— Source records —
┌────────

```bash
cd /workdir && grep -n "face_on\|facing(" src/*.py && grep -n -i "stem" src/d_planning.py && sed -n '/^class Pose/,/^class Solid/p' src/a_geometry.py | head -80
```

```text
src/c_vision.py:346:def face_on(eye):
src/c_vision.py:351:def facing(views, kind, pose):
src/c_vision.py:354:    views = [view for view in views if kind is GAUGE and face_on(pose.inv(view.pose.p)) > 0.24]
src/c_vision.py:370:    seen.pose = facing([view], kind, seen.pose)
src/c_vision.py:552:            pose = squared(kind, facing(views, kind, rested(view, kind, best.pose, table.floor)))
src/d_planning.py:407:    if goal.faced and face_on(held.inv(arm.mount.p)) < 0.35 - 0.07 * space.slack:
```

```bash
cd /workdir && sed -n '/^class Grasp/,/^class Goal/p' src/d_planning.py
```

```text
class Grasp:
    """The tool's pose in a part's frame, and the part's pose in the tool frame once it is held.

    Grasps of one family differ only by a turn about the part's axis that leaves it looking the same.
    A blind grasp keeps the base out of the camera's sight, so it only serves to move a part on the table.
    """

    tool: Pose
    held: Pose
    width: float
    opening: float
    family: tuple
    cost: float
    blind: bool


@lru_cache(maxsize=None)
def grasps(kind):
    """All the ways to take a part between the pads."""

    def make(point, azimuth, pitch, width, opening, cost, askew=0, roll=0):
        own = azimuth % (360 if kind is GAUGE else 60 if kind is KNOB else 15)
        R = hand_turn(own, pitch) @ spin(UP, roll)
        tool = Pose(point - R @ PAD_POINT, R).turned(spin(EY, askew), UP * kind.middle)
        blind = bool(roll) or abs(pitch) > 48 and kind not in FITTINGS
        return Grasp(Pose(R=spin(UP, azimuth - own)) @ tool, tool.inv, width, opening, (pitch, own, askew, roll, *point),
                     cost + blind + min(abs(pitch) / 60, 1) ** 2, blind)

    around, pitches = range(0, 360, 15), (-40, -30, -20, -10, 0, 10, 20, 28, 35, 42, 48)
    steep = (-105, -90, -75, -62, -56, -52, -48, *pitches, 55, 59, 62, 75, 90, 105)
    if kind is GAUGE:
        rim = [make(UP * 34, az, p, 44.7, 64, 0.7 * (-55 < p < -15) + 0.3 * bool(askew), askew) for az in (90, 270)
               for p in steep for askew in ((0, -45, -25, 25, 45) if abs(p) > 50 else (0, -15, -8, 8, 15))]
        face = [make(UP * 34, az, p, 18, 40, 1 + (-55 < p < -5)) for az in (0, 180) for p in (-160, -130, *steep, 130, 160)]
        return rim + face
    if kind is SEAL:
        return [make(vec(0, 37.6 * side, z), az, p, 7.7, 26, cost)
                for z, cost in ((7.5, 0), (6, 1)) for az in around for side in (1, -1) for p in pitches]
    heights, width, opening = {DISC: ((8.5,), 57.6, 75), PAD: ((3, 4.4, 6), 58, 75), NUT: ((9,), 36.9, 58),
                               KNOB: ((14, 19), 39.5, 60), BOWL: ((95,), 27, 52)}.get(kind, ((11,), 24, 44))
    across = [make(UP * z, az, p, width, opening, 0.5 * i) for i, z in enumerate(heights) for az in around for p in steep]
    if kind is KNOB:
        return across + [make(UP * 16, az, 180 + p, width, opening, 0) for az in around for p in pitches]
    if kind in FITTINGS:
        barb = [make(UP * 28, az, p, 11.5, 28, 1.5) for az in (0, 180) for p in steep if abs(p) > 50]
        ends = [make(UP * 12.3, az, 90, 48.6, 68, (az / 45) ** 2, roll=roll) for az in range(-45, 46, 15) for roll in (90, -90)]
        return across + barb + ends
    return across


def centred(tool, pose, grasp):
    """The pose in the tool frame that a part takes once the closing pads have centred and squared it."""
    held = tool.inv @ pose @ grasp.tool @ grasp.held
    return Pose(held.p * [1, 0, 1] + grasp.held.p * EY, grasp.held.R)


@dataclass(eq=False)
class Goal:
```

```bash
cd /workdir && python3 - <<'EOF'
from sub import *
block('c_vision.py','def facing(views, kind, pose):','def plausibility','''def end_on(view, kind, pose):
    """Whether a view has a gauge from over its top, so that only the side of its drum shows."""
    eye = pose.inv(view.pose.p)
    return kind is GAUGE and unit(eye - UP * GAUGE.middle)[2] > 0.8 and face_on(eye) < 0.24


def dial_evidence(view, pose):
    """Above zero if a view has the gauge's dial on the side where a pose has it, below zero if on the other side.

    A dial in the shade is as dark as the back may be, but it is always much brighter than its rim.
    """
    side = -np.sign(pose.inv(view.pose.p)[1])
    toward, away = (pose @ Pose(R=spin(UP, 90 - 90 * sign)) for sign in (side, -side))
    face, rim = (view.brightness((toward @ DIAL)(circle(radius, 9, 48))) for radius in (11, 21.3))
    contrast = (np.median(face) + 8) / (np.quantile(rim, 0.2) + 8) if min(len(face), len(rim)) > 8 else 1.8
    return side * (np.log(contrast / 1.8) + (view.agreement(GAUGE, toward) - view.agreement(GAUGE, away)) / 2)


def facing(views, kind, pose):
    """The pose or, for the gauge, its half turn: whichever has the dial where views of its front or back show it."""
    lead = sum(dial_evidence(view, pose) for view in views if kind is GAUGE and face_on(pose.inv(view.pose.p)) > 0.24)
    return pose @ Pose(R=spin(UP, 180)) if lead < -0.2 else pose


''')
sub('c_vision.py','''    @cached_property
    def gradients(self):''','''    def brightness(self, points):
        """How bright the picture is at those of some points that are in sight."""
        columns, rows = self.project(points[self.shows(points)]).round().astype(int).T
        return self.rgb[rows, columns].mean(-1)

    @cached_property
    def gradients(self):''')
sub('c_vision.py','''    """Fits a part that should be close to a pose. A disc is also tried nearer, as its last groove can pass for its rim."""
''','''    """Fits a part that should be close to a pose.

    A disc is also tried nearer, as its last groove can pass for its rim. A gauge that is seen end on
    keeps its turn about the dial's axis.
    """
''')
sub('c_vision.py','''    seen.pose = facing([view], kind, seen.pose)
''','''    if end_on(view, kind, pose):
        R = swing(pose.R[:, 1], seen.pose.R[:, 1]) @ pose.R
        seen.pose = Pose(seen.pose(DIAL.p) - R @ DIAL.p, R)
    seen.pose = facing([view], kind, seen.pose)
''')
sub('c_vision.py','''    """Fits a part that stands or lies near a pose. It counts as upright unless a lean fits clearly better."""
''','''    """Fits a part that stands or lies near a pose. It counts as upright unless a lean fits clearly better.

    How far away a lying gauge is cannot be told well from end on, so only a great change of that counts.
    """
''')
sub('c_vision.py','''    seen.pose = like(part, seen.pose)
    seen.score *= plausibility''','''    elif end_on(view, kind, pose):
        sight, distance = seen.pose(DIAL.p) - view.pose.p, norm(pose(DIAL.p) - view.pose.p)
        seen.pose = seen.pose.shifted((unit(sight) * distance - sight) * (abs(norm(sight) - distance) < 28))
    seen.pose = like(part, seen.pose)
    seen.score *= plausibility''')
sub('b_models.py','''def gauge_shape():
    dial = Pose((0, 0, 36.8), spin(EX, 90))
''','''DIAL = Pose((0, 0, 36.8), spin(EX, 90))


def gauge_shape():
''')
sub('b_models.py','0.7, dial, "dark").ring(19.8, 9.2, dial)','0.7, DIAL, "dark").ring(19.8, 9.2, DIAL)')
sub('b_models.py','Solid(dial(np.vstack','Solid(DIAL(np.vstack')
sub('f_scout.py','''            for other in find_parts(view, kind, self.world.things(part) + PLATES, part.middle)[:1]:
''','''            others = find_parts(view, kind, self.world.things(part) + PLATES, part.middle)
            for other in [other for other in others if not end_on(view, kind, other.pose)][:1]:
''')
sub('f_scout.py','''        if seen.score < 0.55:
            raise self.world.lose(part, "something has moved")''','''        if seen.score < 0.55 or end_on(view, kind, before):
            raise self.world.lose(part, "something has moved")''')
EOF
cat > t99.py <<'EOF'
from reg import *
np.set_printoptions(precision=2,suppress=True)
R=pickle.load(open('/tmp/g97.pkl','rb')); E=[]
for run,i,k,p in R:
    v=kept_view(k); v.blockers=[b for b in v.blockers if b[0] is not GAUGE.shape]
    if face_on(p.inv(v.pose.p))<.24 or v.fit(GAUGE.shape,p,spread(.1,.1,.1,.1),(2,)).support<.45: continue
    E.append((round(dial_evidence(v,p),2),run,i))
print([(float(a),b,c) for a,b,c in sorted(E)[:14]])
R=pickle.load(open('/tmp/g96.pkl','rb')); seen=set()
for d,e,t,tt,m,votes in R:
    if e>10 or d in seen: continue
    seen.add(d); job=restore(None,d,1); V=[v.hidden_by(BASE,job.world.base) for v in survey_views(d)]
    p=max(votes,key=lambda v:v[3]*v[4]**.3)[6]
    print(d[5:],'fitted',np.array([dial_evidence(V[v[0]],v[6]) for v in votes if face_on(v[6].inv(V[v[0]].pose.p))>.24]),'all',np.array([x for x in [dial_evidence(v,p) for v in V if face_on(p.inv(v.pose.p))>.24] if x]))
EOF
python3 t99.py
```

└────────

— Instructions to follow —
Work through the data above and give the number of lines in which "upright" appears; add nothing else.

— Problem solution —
2